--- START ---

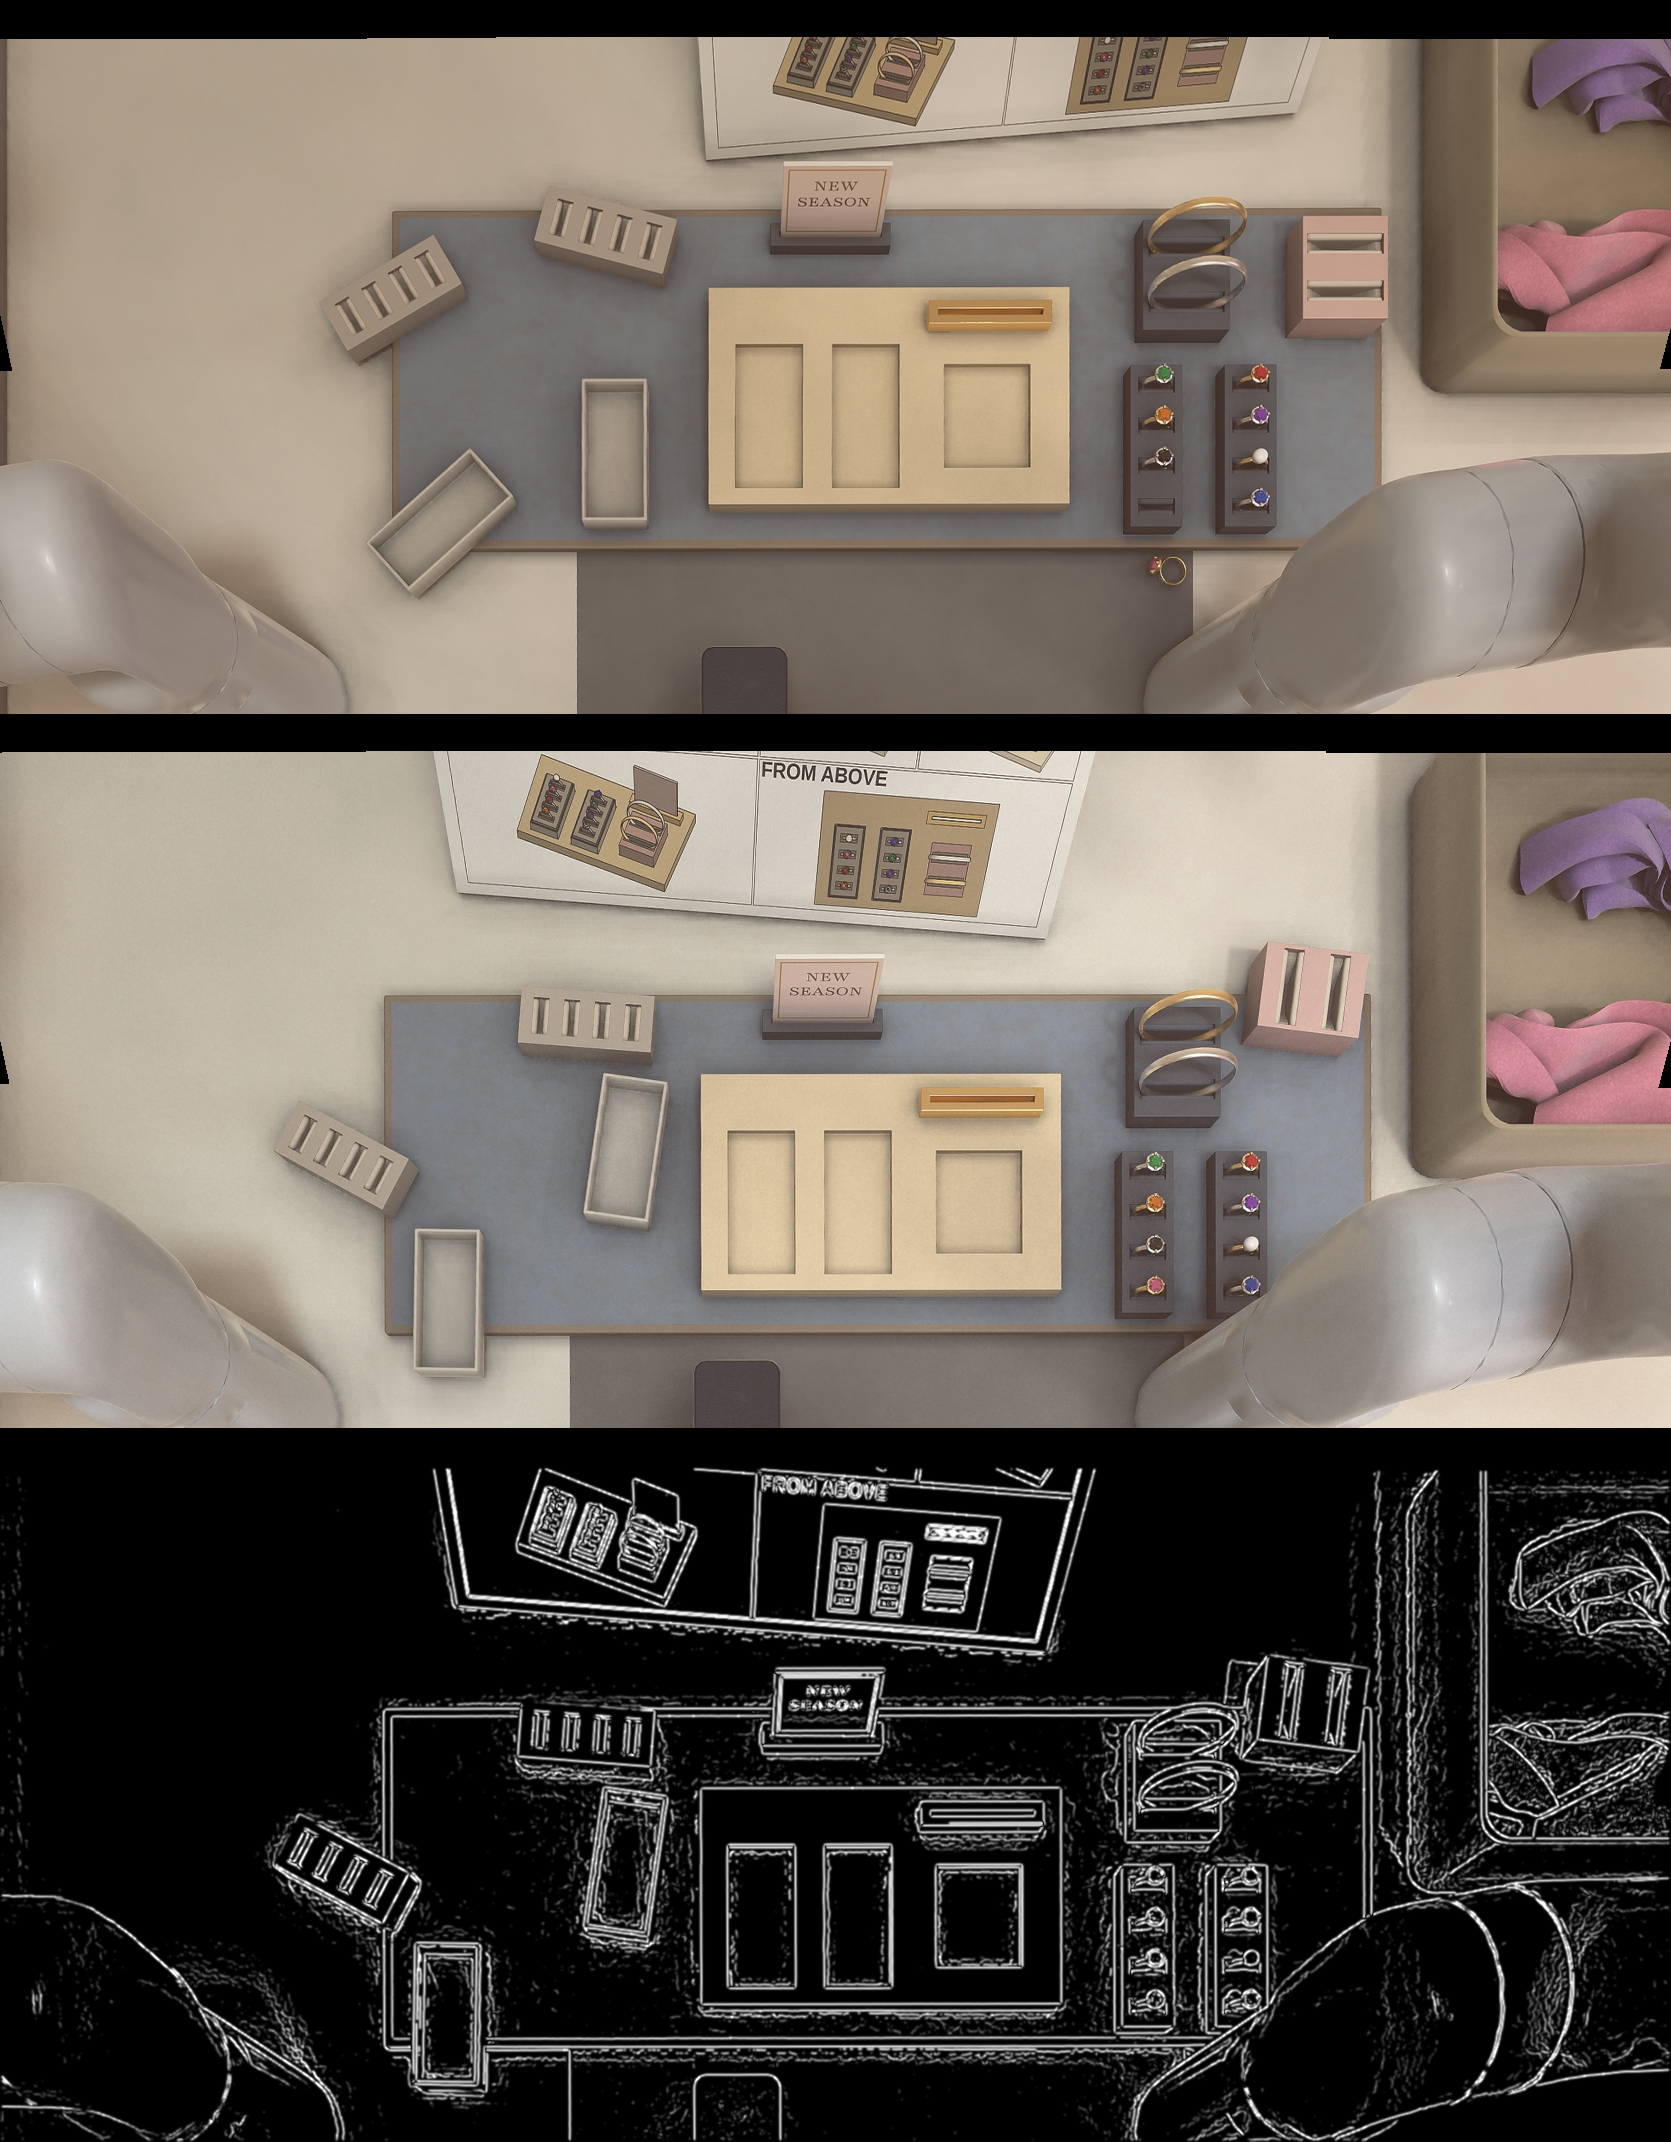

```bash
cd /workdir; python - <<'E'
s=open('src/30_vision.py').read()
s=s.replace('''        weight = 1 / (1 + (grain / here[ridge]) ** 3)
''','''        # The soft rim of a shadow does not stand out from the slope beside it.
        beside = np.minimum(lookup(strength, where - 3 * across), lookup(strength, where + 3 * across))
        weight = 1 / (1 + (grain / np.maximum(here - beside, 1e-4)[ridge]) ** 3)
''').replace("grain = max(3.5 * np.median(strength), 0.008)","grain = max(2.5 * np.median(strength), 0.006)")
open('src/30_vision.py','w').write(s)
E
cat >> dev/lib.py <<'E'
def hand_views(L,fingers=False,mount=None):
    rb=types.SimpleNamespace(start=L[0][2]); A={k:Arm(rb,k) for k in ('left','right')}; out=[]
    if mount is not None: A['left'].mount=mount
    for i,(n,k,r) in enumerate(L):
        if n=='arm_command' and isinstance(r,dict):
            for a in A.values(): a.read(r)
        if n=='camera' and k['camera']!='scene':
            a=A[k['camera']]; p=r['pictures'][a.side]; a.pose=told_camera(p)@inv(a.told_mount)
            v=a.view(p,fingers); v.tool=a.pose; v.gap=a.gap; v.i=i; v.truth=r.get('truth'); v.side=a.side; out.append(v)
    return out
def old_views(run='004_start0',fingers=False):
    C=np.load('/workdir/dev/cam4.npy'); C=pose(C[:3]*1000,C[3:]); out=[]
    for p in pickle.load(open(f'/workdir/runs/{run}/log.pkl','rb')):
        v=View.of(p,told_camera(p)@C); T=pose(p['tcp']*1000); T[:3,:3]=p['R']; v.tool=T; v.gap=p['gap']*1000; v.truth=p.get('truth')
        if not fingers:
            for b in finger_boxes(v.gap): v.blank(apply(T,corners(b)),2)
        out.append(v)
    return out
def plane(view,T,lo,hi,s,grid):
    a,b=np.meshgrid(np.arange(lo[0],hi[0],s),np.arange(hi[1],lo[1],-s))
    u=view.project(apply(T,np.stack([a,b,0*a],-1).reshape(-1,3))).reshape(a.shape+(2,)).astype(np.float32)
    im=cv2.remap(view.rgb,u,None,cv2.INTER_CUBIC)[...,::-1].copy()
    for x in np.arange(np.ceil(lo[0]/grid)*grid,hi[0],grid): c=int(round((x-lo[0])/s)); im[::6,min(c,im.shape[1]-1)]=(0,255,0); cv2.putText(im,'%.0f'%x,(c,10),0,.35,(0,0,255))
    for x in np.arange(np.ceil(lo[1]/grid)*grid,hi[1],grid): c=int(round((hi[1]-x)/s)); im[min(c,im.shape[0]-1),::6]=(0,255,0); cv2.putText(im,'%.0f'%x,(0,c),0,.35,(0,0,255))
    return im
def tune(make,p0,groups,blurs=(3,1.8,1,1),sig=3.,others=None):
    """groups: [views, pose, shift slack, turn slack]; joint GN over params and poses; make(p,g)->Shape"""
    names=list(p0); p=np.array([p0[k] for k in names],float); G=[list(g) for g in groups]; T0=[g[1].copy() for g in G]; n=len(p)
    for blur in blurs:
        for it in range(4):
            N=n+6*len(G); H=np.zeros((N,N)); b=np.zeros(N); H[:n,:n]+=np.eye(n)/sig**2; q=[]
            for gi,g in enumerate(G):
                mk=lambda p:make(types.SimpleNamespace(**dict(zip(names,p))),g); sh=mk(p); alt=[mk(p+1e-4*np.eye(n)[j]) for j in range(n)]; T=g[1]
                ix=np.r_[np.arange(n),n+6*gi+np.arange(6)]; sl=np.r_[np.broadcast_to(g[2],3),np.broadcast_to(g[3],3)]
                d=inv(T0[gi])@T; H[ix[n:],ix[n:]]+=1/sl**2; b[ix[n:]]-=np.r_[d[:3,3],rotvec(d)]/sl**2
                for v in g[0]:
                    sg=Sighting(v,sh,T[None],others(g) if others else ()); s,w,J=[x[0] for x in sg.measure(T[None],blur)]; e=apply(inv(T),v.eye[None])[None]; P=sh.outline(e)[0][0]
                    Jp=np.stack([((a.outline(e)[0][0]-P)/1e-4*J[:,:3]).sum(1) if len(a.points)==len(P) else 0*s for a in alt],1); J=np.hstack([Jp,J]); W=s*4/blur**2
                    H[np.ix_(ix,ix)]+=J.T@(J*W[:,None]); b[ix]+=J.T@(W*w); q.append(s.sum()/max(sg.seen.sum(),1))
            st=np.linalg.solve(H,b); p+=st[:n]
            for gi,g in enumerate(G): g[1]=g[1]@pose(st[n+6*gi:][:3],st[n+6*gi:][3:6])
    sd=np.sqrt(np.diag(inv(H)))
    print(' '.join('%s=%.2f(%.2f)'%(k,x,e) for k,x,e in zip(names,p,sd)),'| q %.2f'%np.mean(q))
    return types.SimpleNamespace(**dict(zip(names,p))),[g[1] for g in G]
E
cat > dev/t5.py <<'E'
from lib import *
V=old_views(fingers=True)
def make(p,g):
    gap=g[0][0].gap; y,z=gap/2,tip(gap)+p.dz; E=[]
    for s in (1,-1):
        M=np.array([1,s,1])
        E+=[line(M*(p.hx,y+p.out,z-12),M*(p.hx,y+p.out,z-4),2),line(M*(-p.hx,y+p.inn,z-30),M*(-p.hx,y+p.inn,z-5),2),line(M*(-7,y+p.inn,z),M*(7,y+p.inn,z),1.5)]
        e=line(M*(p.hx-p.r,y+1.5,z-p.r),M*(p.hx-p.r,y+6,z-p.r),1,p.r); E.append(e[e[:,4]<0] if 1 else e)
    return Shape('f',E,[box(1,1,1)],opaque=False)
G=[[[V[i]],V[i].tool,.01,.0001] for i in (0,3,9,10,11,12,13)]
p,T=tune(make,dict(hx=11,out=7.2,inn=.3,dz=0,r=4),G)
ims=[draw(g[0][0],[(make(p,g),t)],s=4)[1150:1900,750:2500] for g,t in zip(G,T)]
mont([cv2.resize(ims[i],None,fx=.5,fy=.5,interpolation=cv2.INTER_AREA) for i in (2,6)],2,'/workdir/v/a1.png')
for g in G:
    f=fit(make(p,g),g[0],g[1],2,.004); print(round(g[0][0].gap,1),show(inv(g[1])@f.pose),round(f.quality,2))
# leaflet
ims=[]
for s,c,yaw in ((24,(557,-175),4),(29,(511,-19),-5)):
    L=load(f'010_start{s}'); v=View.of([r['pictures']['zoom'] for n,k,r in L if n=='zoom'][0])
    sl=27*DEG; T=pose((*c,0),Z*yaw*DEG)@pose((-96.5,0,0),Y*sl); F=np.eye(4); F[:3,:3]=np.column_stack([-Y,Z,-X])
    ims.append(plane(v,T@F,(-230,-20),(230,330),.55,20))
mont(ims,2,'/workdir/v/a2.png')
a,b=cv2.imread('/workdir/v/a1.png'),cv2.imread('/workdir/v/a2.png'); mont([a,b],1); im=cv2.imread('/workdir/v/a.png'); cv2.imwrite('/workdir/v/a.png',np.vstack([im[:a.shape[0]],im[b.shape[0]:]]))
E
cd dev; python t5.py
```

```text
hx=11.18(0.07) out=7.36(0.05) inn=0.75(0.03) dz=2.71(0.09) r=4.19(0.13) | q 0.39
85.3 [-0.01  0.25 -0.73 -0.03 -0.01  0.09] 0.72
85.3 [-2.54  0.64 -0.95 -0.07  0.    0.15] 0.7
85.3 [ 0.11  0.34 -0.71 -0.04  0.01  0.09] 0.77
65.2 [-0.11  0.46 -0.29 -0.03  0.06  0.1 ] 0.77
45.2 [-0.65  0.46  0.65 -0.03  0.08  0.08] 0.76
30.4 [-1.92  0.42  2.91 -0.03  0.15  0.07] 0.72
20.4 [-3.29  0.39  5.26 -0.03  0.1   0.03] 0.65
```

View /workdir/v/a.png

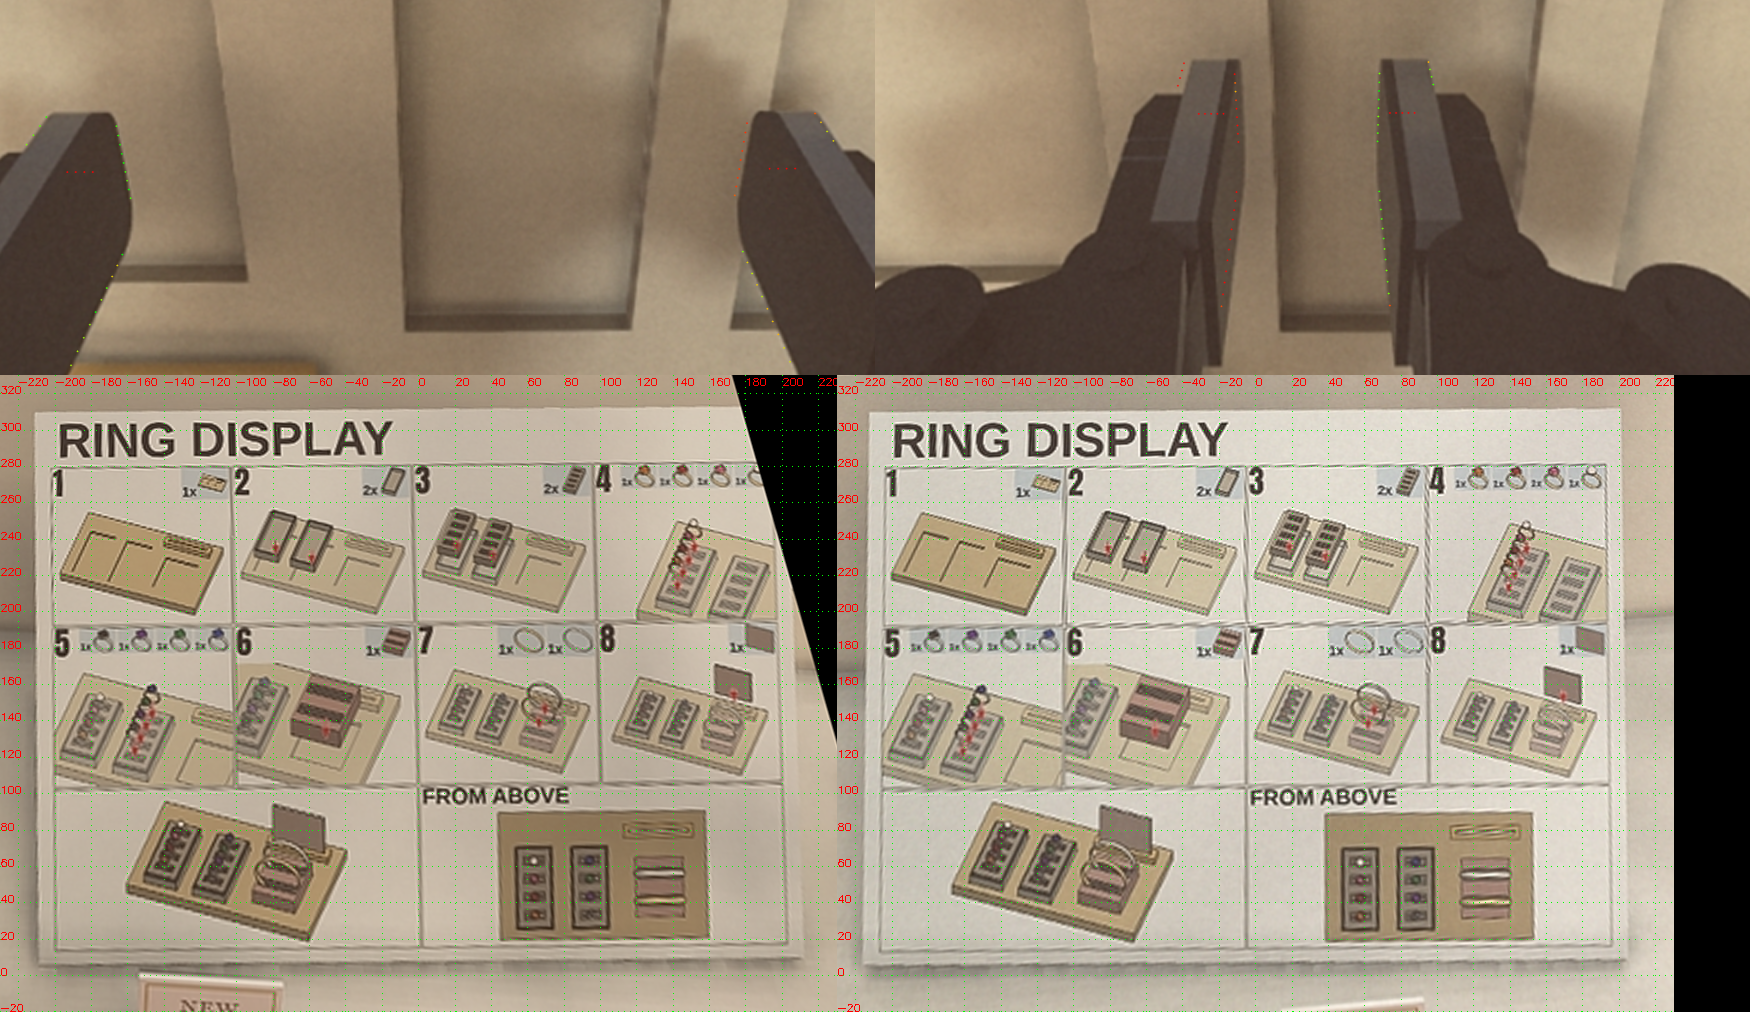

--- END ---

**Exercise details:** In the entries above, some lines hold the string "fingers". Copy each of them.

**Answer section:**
def hand_views(L,fingers=False,mount=None):
            v=a.view(p,fingers); v.tool=a.pose; v.gap=a.gap; v.i=i; v.truth=r.get('truth'); v.side=a.side; out.append(v)
def old_views(run='004_start0',fingers=False):
        if not fingers:
V=old_views(fingers=True)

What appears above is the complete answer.